- Born: Alfred Körber 18 June 1911 Altreichenau, Prussia
- Died: 3 October 1996 (aged 85)
- Occupation: Magician
- Spouse: Anni Körber

= Dinardi =

German magician (1911–1996)

Alfred Körber (18 June 1911 – 3 October 1996), known by his stage name Rolf Dinardi (or simply Dinardi) was a German magician best known for his performances with feather flowers.

== Biography ==

Körber was apprenticed as a baker and confectioner from a young age. He was introduced to magic by a stage hypnotist by the name of Rolf Dinardi and, after the latter's death, obtained permission to perform under that name. His first public show was on 6 January 1939, using props obtained from János Bartl.

Dinardi met his future wife, a stage performer named Anni, at a travelling circus in Gladbeck, and they married in 1944. The Second World War prevented them from performing together until 1946.

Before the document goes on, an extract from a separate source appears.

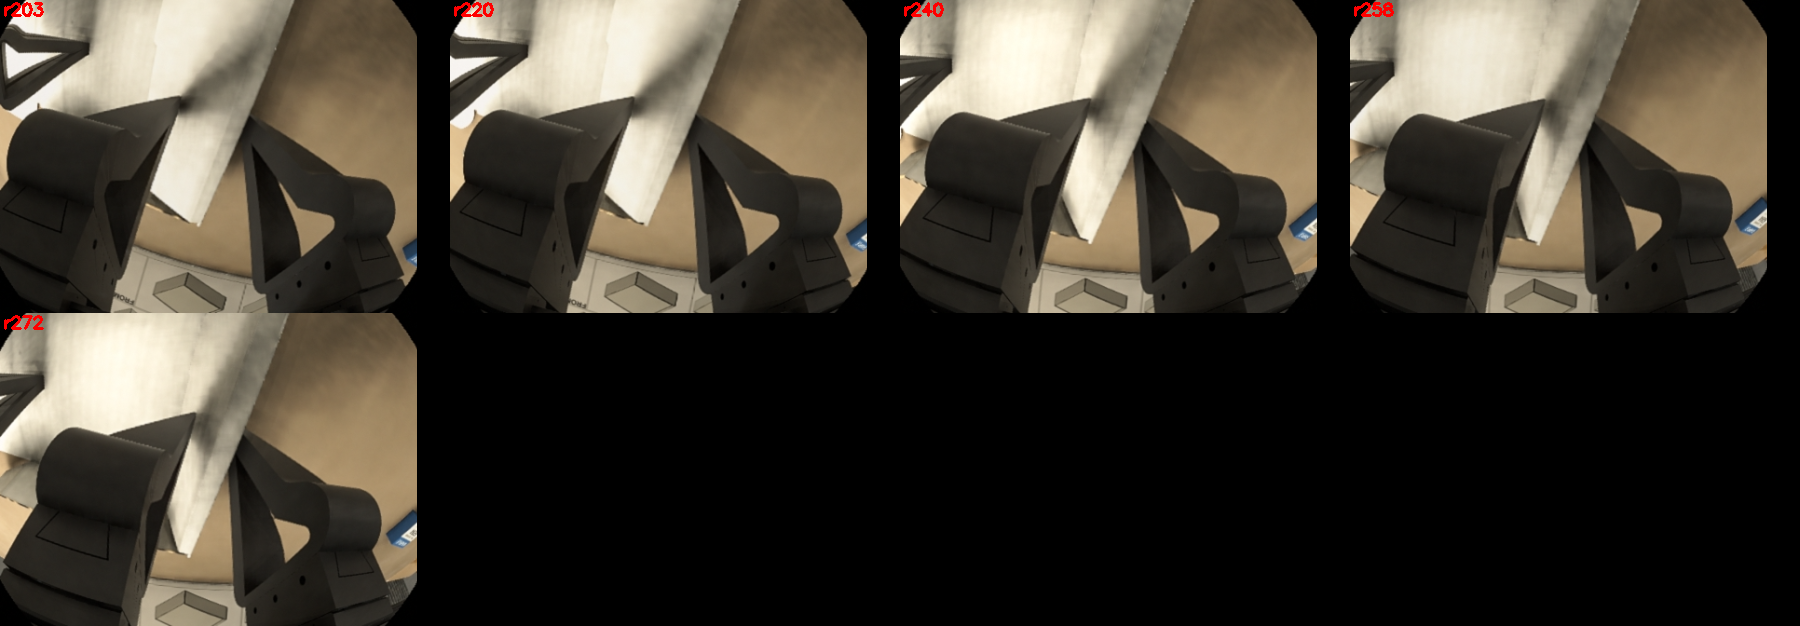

Dinardi was best known for his performances with springed feather flowers, which he would produce in tremendous quantities from a box that seemed too small to contain them all. The lush, realistic-looking bouquets were manufactured by Dinardi himself using dyed chicken feathers.

Dinardi was recognized as Magician of the Year for 1989/1990 by the Magischer Zirkel von Deutschland, the magicians' association of West Germany.